Visit: fionamcintosh.com

 

  1. The Chanel Sisters by Judithe Little

Among all the designers who have ever graced the catwalk, none have quite the air of mystery and glamour of Coco Chanel herself. In fact, the enigma of a designer once said, “My life didn’t please me, so I created my life.” And that is exactly the tale Judithe brings us. A celebration of Chanel’s cutting wit and incomparable vision that turned Gabrielle into Coco, it’s the perfect story for fashion lovers and history aficionados alike. What’s more, the limelight is shared with Coco’s sister, Antoinette, so one of the designer’s most important relationships springs to life before us.

Visit: judithelittle.com 

 

  1. On Violence and On Violence Against Women by Jacqueline Rose

A blazing, thought-provoking, and important examination of violence and violence against women by a well-respected feminist voice. Focussing on the history of violence in its public and private forms and covering everything from the #MeToo movement to the trial of Oscar Pistorius, this is a critical read. Available February 2, 2021.

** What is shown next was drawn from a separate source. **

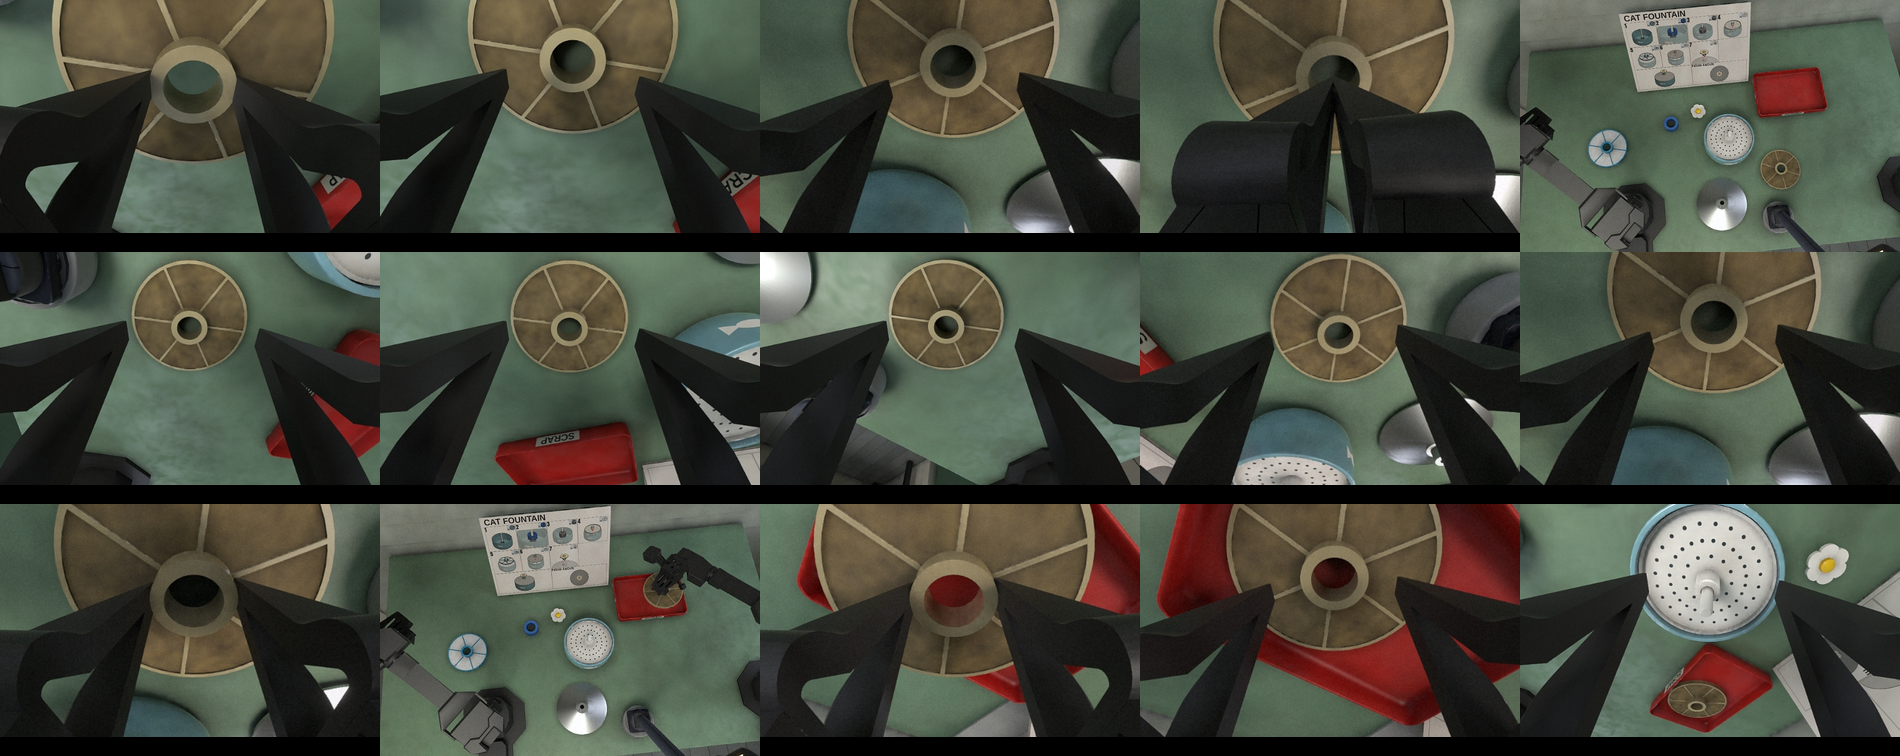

Visit: allenandunwin.com  

 

  1. Let Me Tell You What I Mean by Joan Didion

Joan Didion needs no introduction and adding to her astounding collection of accomplishments and works is her latest book, which includes 12 never-before-collated pieces by this legendary figure. It covers everything from Martha Stewart to Ernest Hemingway, all delightfully wrapped up in Joan’s unparalleled wit and intellect. Guaranteed to strike a chord, add this to your must-read list come May 5, 2021.

Visit: thejoandidion.com 

 

  1. The Wife Upstairs by Rachel Hawkins

For those of you who enjoy dallying with a gothic tale and a twist on a classic, The Wife Upstairs is a gripping, modern retelling of Jane Eyre that is thrilling as it is mysterious. Already receiving rave reviews, this is one to pop some popcorn for and enjoy during a stormy summer evening.

Visit: avidreader.com.au 

 

  1. Half of a Yellow Sun Chimamanda Ngozi Adichie

Although not a latest release, Chimamanda’s Half of a Yellow Sun has never truly stepped out of the spotlight and last year it firmly took its place in the sun when it secured The Women’s Prize for Fiction, earning the coveted title of Winner of Winners. Set during the Nigerian-Biafran War, as told through three very different perspectives, this incredible novel will illuminate you and stay with you long after the final page is turned.

Visit: chimamanda.com

 

  1. The Kitchen Front by Jennifer Ryan

Set during WWII, this new work by the bestselling author of The Chilbury Ladies’ Choir follows the story of four women who are competing for a hosting spot on a cooking show named The Kitchen Front. What’s more tantalising about this plot is that it is based on the actual BBC program of the same name! Prepare to be whisked away and utterly absorbed into all the characters’ lives, who have so much more than competition at stake. Simply set your timer to February 23, 2021.

Visit: jenniferryanauthor.com 

 

  1. The Beauty of Living Twice by Sharon Stone

 Actress, human rights activist, artist, mother, daughter, sister, and writer, Sharon Stone has penned one of the most awaited memoirs of 2021, arriving March 30. It’s guaranteed to be an inspiring, candid, and spurring read that delves into everything from the star’s past struggles and trauma to encouraging women and girls to speak out.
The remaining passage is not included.